To put it more simply, most customers like to place a lot of Builder bets and all of them are high margin to the operator. But this is not some sleight of hand evil from the books, selling opium to the masses. This is a product that customers want, that they sought out, that they almost forced the books to offer more of, more often and in more sports.
Why bettors love these same game multis is an article in itself, but the way they effortlessly combine jackpot odds with a sense of control and a longer bet lifetime are some of the bigger factors. The ability for that bet to “feel” live for longer in a game is huge, and to a lesser extent so is the sense of control from selecting very specifically what you want to bet on.
But the key factor is being able to bet on player performance, rather than game outcomes. This really is the big shift that has happened in online sports betting over the past five years, and one that not everyone has really understood or come to terms with yet. People are betting less on teams and more on players, and the idea of “props” as the American sports betting world calls them being a niche product is a relic of the past.
Sitting in the margins
What’s strange in all this is how prop betting, or player performance betting, still feels like a marginalised product on many betting apps and sites. Yes there are the likes of Sky Bet and FanDuel that ram it into your face at any and every opportunity, but they remain more the exception than the rule. And sports betting content still focuses more on the outcome based betting options.
There has been a paradigm shift in the way people bet and what they want to bet on and at times it feels like nobody has really noticed. You will be told SGPs and Bet Builders are just another type of acca, another type of parlay. It’s just about getting players onto high margin products. It’s just about giving them something new to bet on.
OK, but what if it isn’t? What if it’s actually a fundamental change in the betting product itself?
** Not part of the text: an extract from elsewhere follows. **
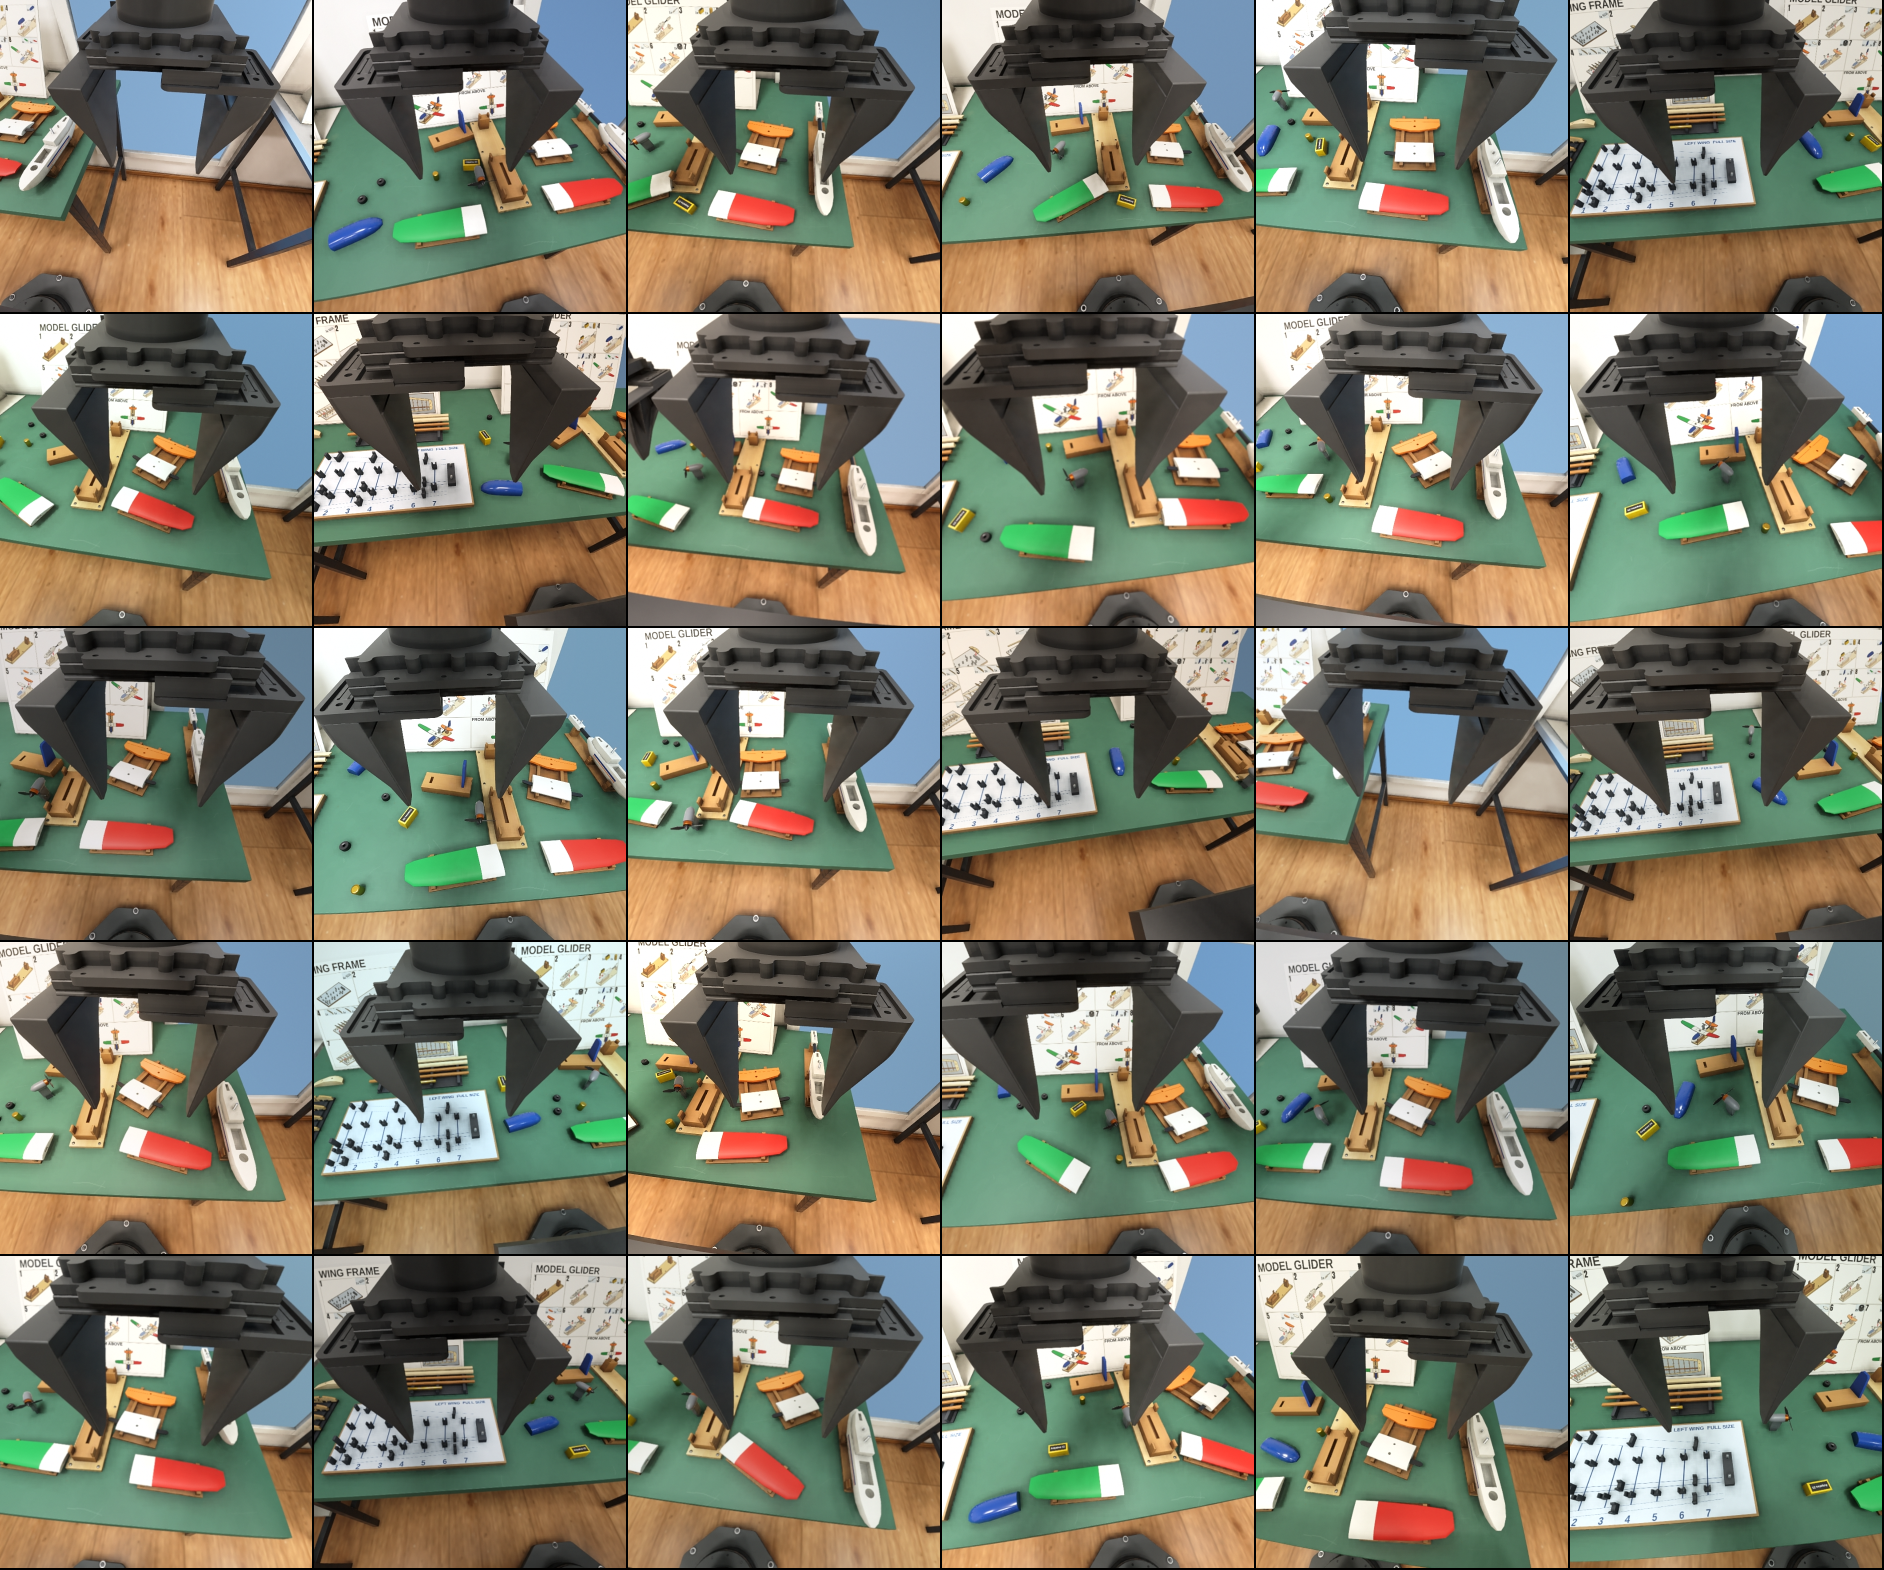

Where is the UI and UX development around player performance betting specifically? It’s pretty much centred around the SGP product itself, making that easier and faster to use and adding more options, more sports and more combinations. Outside of this it’s mostly about packaging it up and selling and re-selling it to customers.
Time for more innovation?
The UK was the birthplace of this type of betting, and we continue to see some incremental improvements here and arguably bet365’s builder is the best version that exists in the global betting market. But it feels like the next leap forward is more likely to come from the USA.
FanDuel’s SGP business is probably larger than any other operators entire online sports betting business. That the rest of the industry allowed them such a massive head start on this, despite incredibly clear and overwhelming evidence from Europe that this product would be critical to success is honestly astonishing. To allow the market leader a year’s lead time on this is frankly absurd.
But that is where we are with the US industry running to keep pace with the market leader, and I’d expect to see FanDuel bring in some new innovations for the new NFL season to keep themselves ahead of the now rapidly chasing pack. One of these is likely to be a port of Sportsbet’s tracker. This ability to sweat your bets is a big miss in current product UX and may be the new big leap forward.
The Sportsbet tracker is a very interesting new development in terms of extending that UX deeper, allowing users to follow their bets through the app in much more detail than previously possible. It’s not dissimilar in UX to the use of data visualizations around in-play sport. There is even an argument that SGPs and player performance bets are the new in-play “interest” bets.
Commercialising toxic masculinity
Almost in opposition to this we have Simplebet and now the Jake Paul fronted Betr product, which as a friend of mine said looks like an attempt to commercialise toxic masculinity. The idea here is super fast resolution in-play prop betting aimed at an audience of under 30s male sports bettors teaching them that betting frenetically on everyone and everything is the key to happiness.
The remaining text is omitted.